Pharmaceuticals and Drugs companies with commissions and other

quid pro quo.

I was Chairman and Managing Director of India’s largest Drugs and

Pharmaceuticals Company , IDPL in 1985 and 1986 , with five units

producing a wide range of bulk drugs, formulations, chemicals and

surgical instruments , employing nearly 13,000 personnel .As a

result of price control regime , the Indian government did succeed

in keeping the prices of the life saving drugs cheap , also

forcing multinationals to produce bulk drugs in India. IDPL

trained a large number of Pharma industry experts , ( Dr Reddy of

Reddy Laboratories was one of them) researchers, marketers and

technicians .India now produces drugs amounting to 12 o 15 billion

dollars and is a major exporter.

During my tenure with IDPL, I became aware of the nexus between

the doctors and drug companies. How private companies keep

politicians on their rolls to plead their case and other such

practices. IDPL was always at a disadvantage, with the controlling

ministry not supporting us .Many bureaucrats were gifted shares in

private companies, whose cause they promoted.
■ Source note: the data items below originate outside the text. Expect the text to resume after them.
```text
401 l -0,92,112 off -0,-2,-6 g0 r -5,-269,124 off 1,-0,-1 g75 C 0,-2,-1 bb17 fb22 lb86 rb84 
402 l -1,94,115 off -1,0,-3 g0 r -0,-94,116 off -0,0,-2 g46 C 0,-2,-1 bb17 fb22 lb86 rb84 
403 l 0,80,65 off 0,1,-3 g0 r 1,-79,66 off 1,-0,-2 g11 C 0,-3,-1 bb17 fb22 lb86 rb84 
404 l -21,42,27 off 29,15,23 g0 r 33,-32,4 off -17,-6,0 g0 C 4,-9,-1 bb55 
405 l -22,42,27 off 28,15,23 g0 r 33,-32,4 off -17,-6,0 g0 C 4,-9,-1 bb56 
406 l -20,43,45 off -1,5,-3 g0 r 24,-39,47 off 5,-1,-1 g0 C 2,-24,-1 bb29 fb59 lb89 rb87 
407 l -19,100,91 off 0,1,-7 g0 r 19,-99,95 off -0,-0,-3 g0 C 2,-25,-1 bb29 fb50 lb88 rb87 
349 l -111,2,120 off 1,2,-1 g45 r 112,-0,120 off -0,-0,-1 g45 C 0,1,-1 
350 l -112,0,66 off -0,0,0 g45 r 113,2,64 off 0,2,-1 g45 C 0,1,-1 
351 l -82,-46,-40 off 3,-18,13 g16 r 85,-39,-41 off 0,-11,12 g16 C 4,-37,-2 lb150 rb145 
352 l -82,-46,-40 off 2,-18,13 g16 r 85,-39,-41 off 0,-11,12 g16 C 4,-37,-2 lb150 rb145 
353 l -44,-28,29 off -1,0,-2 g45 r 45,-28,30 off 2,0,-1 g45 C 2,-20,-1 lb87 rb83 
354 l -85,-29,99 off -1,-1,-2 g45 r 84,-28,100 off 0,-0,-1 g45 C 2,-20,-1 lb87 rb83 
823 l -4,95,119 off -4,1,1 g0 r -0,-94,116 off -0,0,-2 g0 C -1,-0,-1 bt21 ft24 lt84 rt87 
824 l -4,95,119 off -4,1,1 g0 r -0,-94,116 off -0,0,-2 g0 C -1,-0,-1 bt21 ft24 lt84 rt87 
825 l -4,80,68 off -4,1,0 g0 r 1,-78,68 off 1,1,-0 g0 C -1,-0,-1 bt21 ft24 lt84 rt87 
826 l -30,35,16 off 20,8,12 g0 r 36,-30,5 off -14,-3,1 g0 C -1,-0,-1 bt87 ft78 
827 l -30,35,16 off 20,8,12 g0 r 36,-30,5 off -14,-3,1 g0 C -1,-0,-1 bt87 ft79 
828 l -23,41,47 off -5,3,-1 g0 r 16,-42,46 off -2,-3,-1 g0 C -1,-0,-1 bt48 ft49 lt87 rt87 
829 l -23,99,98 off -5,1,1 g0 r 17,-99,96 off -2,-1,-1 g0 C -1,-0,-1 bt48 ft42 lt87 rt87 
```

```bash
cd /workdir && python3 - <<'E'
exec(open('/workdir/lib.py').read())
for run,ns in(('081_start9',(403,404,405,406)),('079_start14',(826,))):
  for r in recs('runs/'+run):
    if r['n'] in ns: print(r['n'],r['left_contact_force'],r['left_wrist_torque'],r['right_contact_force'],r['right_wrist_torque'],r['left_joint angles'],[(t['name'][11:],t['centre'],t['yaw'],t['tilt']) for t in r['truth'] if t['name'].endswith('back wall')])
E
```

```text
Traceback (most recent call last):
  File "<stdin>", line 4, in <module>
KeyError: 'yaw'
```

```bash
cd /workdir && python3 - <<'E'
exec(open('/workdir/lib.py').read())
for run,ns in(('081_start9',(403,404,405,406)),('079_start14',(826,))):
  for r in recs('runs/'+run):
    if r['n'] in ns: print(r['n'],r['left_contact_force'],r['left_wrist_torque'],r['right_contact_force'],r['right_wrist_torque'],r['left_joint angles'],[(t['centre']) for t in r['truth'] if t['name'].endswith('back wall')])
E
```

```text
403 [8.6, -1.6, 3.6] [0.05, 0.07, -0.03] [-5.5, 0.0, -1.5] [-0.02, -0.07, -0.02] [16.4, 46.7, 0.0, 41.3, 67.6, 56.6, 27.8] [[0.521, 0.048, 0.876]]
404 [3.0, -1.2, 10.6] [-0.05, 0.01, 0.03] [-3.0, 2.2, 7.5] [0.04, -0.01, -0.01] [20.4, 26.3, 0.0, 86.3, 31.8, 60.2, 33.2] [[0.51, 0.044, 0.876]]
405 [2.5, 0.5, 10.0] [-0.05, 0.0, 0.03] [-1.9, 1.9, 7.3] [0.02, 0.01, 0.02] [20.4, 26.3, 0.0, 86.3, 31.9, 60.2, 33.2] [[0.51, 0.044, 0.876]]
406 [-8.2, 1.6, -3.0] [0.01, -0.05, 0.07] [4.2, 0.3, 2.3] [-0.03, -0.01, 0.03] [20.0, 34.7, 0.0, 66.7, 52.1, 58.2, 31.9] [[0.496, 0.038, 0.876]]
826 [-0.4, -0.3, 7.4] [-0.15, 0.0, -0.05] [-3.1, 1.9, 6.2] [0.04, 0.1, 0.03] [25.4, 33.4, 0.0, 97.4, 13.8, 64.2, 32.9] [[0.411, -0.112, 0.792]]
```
It was clear that drugs mostly treat the symptoms and not cure the

disease .But some medicines like anti-biotics are necessary in

curing infections. But have been abused and over prescribed.

I am reproducing below an article edited by G. Kohls, MD,

with his permission, on the subject noted above. Three years ago I

was forced to take Xanax and other Psychiatric drugs with

indifferent results .Finally I was able to kick off the drugs with

daily breathing exercises , one can learn from TV being done by

Guru Ram Dev , who has done more for the health of Indians than

many health ministers put together .

Psychiatric Drugs and the Astonishing Rise of Mental

Illness in America

Excerpts from Whitaker’s Anatomy of an Epidemic

From Ethical Human Psychology and Psychiatry, Vol. 7, Number 1,

Spring 2005

Full article, with extensive documentation, accessible at:

http://psychrights.org/index.htm

Excerpted, with minimal editing, by G. Kohls, MD

The percentage of Americans disabled by “mental illness” has

increased dramatically since 1955, when Thorazine – remembered

today as psychiatry’s first “wonder” drug – was introduced into

the market.

There are now nearly 6 million Americans disabled by “mental

illness”, and this number increases by more than 400 people each

day. A review of the scientific literature reveals that it is our

drug-based paradigm of care that is fueling this epidemic. The

drugs increase the likelihood that a person will become

chronically ill, and induce new and more severe psychiatric

symptoms, often psychiatric drug-induced, in a significant

percentage of patients.

E. Fuller Torrey, in his 2001 book The Invisible Plague, concluded

that insanity had risen to the level of an epidemic. This epidemic

has unfolded in lockstep with the ever-increasing use of

prescription psychiatric drugs.

The number of disabled “mentally ill” has increased nearly

six-fold since Thorazine was introduced.

The number of disabled “mentally ill” has also increased

dramatically since 1987, the year Prozac was introduced.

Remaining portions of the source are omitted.